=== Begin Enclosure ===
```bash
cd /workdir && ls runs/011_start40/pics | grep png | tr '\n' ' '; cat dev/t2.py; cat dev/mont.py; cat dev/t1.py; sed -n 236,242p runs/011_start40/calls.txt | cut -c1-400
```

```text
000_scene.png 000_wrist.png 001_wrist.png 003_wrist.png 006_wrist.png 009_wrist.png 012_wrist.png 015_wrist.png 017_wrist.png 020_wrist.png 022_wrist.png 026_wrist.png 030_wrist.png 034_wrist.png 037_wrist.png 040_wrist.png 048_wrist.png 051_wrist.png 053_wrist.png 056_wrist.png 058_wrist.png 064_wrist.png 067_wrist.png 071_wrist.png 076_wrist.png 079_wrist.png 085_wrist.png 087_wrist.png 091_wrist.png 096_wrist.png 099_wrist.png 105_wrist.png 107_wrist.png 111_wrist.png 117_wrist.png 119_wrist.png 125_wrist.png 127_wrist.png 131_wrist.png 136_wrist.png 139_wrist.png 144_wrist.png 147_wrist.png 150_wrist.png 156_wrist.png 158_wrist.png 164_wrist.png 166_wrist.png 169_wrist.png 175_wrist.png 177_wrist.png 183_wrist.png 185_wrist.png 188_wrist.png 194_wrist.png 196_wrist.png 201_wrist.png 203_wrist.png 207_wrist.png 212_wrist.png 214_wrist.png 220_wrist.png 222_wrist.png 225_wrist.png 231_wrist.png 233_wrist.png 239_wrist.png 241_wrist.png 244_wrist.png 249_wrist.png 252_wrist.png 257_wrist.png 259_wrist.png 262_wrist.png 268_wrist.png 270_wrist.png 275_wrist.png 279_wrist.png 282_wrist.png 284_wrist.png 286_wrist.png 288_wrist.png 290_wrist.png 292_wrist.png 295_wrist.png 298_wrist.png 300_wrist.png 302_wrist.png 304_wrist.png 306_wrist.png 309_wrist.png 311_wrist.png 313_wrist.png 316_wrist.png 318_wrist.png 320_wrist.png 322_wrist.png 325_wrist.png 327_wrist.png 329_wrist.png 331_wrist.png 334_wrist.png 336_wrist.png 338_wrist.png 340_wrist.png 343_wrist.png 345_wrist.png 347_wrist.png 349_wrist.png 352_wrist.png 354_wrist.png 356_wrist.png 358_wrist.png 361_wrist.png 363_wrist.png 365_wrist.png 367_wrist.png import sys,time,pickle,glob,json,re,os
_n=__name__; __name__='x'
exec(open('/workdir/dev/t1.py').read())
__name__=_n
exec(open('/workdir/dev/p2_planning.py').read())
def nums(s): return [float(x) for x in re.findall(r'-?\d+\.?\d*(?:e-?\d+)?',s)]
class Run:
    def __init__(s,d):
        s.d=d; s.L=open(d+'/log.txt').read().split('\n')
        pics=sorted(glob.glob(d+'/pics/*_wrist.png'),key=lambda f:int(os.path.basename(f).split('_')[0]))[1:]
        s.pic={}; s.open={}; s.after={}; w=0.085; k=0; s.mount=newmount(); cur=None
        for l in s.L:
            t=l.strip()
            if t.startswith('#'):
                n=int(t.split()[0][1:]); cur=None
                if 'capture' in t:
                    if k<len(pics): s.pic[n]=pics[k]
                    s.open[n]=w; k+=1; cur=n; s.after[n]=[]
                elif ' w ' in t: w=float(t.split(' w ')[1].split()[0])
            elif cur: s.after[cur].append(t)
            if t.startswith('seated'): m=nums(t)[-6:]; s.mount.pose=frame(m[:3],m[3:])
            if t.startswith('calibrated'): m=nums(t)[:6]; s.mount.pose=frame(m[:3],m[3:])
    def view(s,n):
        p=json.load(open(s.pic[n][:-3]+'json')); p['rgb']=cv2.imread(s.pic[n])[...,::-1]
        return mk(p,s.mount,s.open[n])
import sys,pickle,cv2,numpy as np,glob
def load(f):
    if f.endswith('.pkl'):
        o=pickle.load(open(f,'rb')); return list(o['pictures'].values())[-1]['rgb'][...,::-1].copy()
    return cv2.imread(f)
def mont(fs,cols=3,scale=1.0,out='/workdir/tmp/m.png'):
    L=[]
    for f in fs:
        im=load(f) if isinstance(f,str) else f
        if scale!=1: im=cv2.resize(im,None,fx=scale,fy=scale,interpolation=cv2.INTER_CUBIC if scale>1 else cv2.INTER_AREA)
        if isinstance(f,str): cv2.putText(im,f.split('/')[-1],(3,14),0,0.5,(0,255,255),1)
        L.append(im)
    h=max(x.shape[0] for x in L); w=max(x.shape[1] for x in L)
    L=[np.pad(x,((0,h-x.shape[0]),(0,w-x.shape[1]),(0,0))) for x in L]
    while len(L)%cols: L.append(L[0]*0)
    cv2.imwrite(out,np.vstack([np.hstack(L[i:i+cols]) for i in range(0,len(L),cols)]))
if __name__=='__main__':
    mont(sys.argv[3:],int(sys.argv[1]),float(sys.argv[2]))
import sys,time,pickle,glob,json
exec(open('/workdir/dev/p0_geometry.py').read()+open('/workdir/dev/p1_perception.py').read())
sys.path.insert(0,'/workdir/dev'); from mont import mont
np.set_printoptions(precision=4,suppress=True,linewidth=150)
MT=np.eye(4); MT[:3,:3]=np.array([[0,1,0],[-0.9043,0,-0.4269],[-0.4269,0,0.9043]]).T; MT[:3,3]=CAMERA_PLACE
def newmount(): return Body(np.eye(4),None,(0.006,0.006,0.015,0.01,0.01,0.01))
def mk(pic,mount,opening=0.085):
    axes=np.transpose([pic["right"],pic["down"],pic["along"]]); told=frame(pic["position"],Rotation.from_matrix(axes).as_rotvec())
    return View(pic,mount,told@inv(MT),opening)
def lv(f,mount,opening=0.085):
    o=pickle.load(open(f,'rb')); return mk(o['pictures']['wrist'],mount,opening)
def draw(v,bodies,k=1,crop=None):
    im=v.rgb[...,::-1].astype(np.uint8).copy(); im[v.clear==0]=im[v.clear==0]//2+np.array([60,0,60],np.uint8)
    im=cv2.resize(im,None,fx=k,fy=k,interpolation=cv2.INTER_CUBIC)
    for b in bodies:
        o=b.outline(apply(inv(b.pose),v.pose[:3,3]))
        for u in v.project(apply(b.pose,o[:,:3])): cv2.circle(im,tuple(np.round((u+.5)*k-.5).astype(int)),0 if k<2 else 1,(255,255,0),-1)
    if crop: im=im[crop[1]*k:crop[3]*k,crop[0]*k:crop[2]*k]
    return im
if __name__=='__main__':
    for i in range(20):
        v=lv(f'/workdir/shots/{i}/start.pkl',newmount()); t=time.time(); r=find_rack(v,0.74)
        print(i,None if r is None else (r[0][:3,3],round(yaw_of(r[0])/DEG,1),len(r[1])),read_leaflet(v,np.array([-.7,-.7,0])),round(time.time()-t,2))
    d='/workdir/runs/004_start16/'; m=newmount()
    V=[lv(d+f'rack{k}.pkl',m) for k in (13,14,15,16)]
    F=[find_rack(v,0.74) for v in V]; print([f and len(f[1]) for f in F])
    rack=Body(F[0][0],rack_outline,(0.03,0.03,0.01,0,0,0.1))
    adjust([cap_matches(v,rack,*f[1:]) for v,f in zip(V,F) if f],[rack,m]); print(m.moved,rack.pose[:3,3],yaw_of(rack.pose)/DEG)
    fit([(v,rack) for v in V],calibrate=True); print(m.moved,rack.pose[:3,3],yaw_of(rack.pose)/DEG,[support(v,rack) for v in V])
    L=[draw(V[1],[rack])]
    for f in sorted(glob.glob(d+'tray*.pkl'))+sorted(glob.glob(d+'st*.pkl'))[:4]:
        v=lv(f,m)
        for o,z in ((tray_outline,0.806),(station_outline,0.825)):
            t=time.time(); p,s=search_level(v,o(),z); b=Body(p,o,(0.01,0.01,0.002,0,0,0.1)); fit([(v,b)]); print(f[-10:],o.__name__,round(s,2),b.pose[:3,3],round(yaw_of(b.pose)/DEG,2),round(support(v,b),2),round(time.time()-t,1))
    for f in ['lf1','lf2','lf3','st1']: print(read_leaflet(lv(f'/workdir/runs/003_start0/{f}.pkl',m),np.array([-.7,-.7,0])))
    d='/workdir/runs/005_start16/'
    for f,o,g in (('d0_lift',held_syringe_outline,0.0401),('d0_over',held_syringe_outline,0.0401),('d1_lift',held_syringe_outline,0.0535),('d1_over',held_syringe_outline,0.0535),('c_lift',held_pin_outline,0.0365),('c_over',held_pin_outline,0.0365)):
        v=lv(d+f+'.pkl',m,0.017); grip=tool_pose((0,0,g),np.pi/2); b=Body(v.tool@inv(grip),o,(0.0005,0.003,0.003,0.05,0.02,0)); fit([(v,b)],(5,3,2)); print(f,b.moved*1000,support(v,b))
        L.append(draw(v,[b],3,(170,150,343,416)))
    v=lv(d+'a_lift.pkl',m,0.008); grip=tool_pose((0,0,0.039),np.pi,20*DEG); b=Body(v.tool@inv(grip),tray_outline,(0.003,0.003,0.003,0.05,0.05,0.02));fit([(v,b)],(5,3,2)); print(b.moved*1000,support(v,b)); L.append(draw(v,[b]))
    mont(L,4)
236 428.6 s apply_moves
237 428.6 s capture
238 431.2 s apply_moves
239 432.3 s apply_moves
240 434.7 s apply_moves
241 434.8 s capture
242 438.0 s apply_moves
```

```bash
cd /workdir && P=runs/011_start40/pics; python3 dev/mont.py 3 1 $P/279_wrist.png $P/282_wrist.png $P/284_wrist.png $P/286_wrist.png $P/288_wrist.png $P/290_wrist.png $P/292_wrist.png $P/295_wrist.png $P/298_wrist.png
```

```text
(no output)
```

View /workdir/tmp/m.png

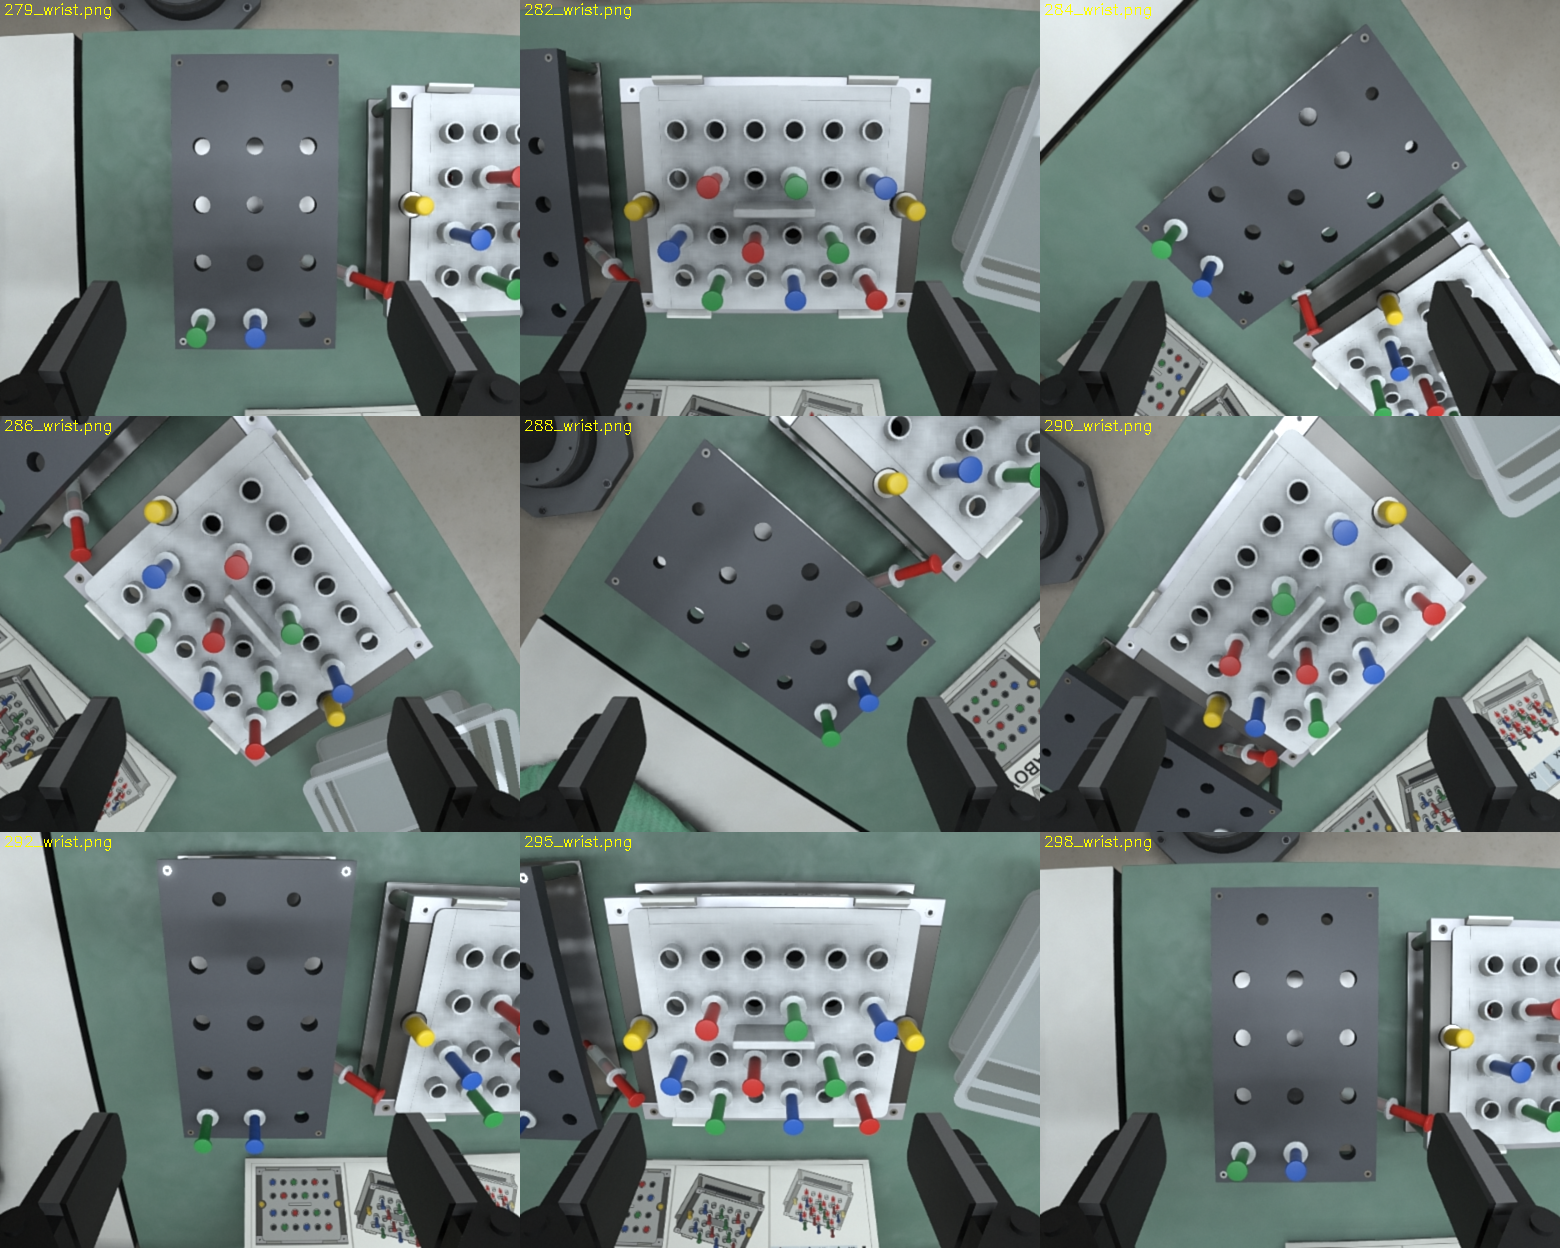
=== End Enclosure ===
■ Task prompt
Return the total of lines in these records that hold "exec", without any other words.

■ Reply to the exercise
3